It is worth considering whether the cues inhibited learning rather than biased “informed” choice, perhaps by confusing or distracting the animal. However, animals trained on both the cued and uncued versions of the task developed stable choice preferences within the same time frame. Similar to behavior on the uncued task, animals performing the cued rGT exhibited clear preference for one of the four options, indicating that behavior is unlikely to be driven by random sampling. It thus appears that the cues neither enhanced nor impaired acquisition of the task, but simply drove preference for riskier outcomes. Animals on both tasks also made comparable numbers of premature responses and omissions and latencies to choose an option and collect any resulting reward did not differ across versions. It is therefore difficult to attribute the increase in risky choice on the cued task to general changes in motivation, task engagement, or a lack of awareness of the reward contingencies in play. As shown previously, choice could also be modulated independently from other behavioral variables, suggesting somewhat dissociable pharmacological regulation of these distinct aspects of performance (Zeeb et al., 2009, 2013; Silveira et al., 2015).
The question then remains as to the cognitive and neurobiological mechanisms by which reward-paired cues elicit such a shift in choice behavior. Given the numerous reports demonstrating that amphetamine potentiates the behavioral influence of reward-paired cues, the fact that amphetamine does not potentiate cue-induced risky choice appears to be something of an anomaly. For example, amphetamine increases responding for reward-paired cues in tests of conditioned reinforcement (Hill, 1970; Robbins, 1976), enhances Pavlovian approach to reward paired cues in sign-tracking procedures (Hitchcott et al., 1997; Phillips et al., 2003), potentiates cue-induced relapse to drug seeking (Saunders et al., 2013), and also enhances the influence of reward-paired cues in a delay-discounting task (Cardinal et al., 2001). Amphetamine also increases choice of larger uncertain options in other rodent tasks (St. Onge and Floresco, 2009; Cocker et al., 2012). If win-paired cues were enhancing risky choice through their ability to act as traditional conditioned reinforcers or Pavlovian incentive stimuli, then one would expect amphetamine to potentiate this cue-induced shift in preference toward P3. In contrast, amphetamine increased choice of P1 and decreased choice of P2 in the uncued task, consistent with previous reports, yet was without significant effects on the cued procedure.
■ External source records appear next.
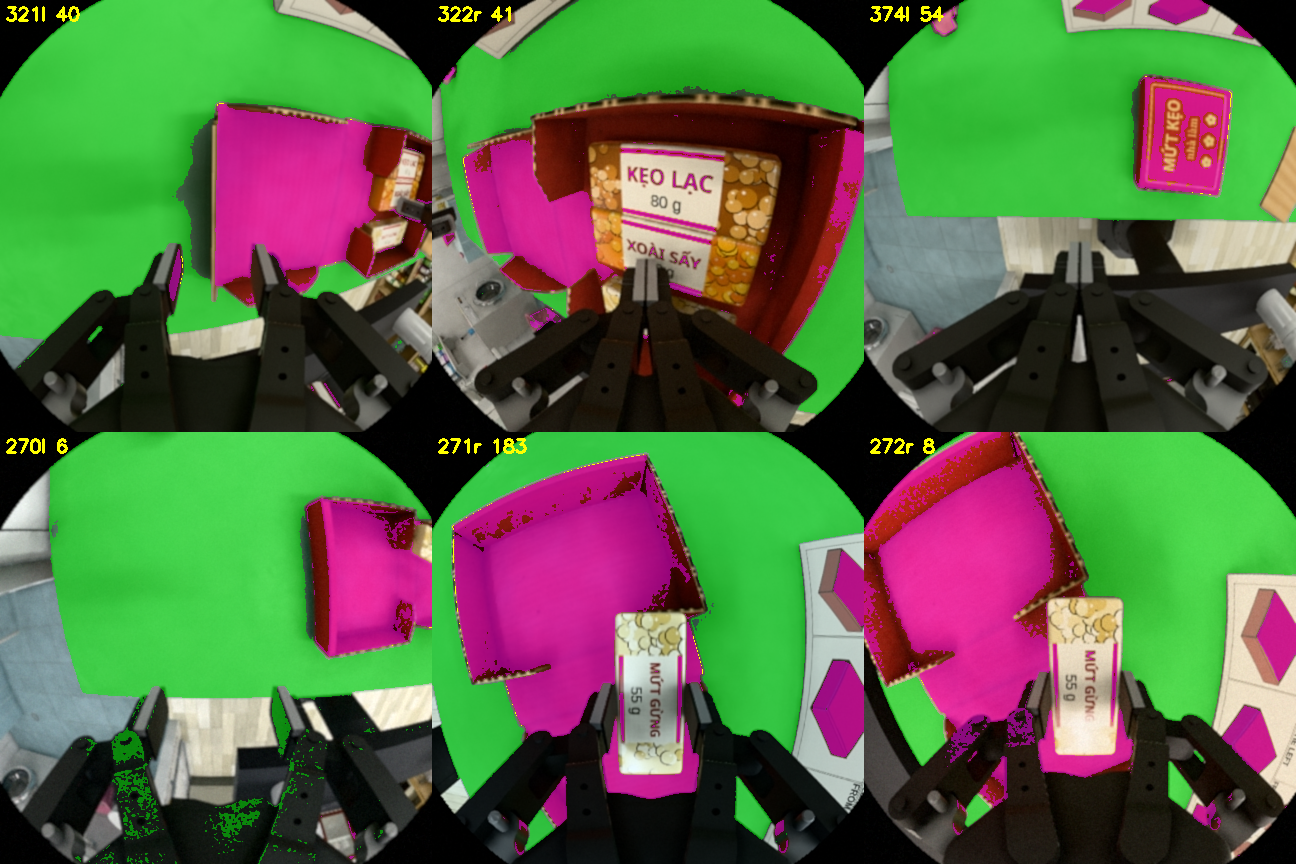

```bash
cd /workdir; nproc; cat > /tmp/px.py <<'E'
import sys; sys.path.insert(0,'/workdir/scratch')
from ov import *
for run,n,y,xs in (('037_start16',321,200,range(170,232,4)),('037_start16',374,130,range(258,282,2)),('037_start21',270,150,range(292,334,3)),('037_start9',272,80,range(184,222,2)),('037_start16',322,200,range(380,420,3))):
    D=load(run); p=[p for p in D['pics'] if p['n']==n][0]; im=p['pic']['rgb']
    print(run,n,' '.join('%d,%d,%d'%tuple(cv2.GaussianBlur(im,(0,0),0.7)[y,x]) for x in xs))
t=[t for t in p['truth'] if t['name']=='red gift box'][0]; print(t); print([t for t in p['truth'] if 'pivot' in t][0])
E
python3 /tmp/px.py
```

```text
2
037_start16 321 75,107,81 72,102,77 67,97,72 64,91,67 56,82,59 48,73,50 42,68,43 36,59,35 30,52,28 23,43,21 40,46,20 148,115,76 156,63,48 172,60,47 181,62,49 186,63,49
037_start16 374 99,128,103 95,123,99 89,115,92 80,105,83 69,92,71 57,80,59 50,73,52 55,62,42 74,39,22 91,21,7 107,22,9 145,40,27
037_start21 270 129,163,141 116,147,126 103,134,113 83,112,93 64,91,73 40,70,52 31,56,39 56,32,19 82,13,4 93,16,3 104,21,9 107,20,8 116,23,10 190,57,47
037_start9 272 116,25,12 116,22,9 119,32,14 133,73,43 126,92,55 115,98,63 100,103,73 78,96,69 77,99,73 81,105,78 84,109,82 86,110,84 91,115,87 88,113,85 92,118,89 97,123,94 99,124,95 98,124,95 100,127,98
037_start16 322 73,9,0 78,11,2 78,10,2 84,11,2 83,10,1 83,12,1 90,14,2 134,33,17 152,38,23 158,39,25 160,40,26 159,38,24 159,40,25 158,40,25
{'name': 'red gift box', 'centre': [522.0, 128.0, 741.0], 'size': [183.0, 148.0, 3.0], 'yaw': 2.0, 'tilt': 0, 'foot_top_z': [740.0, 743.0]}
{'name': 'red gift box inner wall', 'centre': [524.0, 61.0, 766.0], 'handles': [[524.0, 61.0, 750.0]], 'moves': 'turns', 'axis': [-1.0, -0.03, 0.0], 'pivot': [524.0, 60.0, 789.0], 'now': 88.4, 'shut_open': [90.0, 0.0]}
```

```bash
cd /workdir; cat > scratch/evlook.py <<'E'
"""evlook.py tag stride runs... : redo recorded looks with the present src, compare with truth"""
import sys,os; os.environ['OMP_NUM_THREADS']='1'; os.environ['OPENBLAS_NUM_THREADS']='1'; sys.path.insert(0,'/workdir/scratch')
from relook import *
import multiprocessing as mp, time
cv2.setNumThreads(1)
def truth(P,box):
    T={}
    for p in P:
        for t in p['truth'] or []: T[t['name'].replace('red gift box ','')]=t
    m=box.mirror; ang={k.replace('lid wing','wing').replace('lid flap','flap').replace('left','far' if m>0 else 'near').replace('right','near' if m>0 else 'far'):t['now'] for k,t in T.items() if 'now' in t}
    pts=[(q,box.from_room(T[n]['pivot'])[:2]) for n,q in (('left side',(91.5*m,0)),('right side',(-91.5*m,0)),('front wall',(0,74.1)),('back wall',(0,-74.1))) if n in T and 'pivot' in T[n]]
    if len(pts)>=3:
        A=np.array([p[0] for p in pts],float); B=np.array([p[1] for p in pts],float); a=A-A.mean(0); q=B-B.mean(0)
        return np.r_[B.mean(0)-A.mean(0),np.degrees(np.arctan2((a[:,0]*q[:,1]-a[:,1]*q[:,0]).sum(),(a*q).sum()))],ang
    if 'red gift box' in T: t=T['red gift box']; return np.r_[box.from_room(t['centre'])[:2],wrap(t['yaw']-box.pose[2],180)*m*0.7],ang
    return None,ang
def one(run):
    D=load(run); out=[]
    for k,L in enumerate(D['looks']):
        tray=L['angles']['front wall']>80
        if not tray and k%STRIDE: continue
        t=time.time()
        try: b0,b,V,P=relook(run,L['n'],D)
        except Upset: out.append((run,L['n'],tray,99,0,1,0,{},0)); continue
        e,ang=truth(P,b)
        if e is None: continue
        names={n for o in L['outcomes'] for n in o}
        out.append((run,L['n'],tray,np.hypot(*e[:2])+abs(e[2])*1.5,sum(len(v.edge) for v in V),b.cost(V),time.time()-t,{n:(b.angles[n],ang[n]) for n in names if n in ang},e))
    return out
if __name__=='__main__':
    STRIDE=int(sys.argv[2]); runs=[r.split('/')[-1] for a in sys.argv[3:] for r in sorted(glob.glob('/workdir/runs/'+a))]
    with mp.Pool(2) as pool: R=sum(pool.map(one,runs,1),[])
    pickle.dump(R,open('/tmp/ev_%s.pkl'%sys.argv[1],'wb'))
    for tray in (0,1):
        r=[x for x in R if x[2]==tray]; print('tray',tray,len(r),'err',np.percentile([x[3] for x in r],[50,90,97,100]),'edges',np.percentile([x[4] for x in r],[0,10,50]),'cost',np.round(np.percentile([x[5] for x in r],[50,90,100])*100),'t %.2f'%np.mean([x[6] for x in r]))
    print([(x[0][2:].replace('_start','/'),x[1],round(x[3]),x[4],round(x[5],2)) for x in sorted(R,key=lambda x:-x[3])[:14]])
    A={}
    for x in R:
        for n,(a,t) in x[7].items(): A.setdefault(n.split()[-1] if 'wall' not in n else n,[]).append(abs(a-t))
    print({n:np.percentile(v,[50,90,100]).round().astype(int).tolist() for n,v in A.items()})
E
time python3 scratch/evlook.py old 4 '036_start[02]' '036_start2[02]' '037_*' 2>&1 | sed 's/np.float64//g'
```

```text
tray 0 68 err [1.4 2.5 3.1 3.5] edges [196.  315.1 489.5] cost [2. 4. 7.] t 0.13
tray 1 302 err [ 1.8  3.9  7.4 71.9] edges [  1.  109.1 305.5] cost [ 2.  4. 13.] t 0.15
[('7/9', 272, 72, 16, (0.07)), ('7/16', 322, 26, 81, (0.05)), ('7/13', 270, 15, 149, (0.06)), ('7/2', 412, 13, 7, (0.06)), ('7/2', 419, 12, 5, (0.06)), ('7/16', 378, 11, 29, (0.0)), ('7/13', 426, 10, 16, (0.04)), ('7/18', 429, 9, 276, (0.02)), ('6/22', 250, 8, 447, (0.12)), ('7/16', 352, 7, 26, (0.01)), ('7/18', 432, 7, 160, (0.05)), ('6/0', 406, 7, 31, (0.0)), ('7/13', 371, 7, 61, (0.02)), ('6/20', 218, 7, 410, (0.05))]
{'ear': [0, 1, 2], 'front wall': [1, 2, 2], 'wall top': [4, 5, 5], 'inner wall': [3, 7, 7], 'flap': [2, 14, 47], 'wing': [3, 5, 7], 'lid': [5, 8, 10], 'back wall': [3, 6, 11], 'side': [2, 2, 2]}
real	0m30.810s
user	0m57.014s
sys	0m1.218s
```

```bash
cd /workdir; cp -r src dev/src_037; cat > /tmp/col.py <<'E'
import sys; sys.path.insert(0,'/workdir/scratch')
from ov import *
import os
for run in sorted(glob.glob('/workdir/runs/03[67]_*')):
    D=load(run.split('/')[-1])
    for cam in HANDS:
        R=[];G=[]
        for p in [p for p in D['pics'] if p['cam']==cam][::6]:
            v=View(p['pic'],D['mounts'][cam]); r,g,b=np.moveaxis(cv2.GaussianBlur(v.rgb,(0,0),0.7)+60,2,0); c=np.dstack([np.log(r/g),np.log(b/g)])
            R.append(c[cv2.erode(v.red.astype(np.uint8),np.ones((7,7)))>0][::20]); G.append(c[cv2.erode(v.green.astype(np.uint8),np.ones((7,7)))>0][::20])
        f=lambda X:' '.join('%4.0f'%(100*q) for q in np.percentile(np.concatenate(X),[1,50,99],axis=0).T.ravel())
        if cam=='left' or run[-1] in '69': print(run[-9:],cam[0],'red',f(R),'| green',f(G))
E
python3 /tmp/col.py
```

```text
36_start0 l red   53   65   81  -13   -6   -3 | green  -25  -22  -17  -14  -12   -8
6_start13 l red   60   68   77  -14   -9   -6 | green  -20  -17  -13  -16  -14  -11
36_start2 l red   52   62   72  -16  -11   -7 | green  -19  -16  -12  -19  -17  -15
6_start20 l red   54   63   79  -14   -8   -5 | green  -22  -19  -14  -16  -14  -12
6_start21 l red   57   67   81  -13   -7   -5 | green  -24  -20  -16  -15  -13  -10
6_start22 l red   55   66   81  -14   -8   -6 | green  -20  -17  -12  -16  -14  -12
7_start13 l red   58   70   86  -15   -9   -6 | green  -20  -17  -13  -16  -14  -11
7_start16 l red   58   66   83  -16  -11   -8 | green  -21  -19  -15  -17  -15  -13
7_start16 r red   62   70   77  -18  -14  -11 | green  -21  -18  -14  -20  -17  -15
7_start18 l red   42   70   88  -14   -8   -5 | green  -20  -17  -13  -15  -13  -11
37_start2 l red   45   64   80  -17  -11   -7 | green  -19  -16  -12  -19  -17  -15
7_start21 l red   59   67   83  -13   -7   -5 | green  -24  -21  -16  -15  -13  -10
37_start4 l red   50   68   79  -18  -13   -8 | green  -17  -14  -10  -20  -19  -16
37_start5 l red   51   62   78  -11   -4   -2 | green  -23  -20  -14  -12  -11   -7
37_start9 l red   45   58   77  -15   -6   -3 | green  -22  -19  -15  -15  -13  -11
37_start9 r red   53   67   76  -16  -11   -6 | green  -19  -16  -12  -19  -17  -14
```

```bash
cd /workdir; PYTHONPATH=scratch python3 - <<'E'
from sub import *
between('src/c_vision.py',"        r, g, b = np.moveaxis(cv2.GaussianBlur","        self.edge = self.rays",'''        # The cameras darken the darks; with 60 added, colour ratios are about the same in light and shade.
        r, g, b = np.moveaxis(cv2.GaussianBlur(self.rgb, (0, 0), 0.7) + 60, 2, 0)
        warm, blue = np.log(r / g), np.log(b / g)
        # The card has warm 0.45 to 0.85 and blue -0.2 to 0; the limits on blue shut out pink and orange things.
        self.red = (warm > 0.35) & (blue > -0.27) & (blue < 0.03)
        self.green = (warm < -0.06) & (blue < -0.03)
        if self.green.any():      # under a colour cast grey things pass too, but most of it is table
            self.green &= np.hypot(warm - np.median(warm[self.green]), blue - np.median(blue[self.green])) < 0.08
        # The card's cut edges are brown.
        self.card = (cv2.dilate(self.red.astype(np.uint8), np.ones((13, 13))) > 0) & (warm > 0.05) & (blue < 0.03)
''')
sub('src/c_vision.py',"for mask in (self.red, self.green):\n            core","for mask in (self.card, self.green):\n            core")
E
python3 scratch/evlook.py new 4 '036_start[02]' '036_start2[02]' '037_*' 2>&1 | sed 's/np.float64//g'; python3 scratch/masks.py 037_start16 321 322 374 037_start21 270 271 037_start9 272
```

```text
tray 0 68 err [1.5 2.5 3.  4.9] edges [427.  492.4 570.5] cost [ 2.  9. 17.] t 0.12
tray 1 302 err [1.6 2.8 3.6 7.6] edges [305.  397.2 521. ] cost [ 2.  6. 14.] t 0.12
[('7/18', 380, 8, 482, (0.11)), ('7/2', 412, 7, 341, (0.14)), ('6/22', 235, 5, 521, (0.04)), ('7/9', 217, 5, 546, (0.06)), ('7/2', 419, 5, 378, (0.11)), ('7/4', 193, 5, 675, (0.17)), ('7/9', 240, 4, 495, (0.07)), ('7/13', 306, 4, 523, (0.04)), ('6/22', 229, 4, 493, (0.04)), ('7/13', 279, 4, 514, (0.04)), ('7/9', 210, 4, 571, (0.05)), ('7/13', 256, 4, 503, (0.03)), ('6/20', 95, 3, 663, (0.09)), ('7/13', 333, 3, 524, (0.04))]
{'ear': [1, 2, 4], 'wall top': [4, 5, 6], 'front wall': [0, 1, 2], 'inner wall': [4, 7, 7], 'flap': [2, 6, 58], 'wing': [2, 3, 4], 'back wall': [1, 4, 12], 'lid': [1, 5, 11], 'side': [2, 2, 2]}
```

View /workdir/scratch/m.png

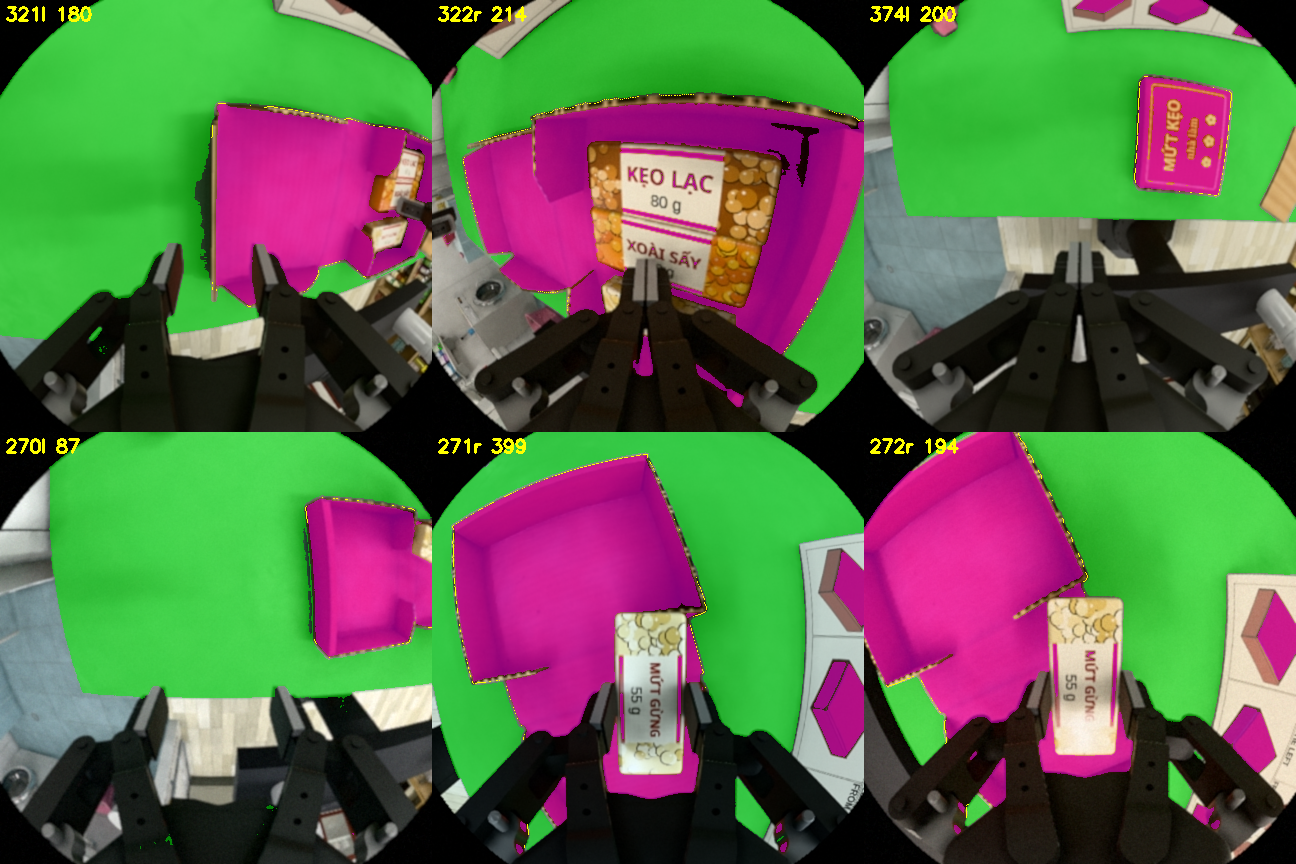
A key difference between the rGT and the other behavioral procedures listed above is that a failure to win is explicitly punished by a signaled time-out, heavily cued by a flashing stimulus light. We originally postulated (Zeeb et al., 2009) that amphetamine's ability to potentiate the behavioral influence of cues associated with aversive events (Killcross et al., 1997) led rats to favor the option associated with the shortest and least frequent penalties, P1. The null effect of amphetamine in the cued group may therefore arise because the drug-induced increase in the motivational salience of the win-paired cues competed with, and subsequently mitigated, the behavioral impact of the loss-related cues such that they were no longer sufficient to shift preference toward P1. Although speculative, such a hypothesis remains open to empirical verification in future studies.
Beyond the marked difference in baseline behavior, the most striking distinction between the cued and uncued task is the degree to which risky choice is modulated by D3 ligands in the former, but not the latter. There was no significant preference for any of the cues in the CPT, nor did D3 ligands modulate choice on this simple task, suggesting that these compounds do not simply augment or diminish any affective value ascribed to the cues themselves. Numerous studies have implicated D3 receptor signaling in the behavioral manifestation of drug addiction across a wide range of abused substances. Recent syntheses of the current literature indicate that D3 receptors may play a particular role in mediating the effect of drug-paired cues on behavior; not only are CPP and cue-induced reinstatement robustly attenuated by D3 antagonists, but D3-selective compounds have much greater effects on responding for drug under second-order schedules of reinforcement and higher FR schedules, in which cues play a clearer role in supporting operant behavior, than on simpler FR1 or FR2 schedules (Beninger et al., 2008, Le Foll et al., 2005). However, although there is a relative paucity of data from studies that used non-drug-unconditioned stimuli, the consensus appears to be that D3 agonists and antagonists have little to no effect on such responding. For example, SB-270110-A did not affect responding on a second-order schedule for sucrose reinforcement (Di Ciano et al., 2003). Although higher doses of a less-selective D3 agonist increased responding for food-paired CRf, this dose likely acts at D2 receptors (Sutton et al., 2001).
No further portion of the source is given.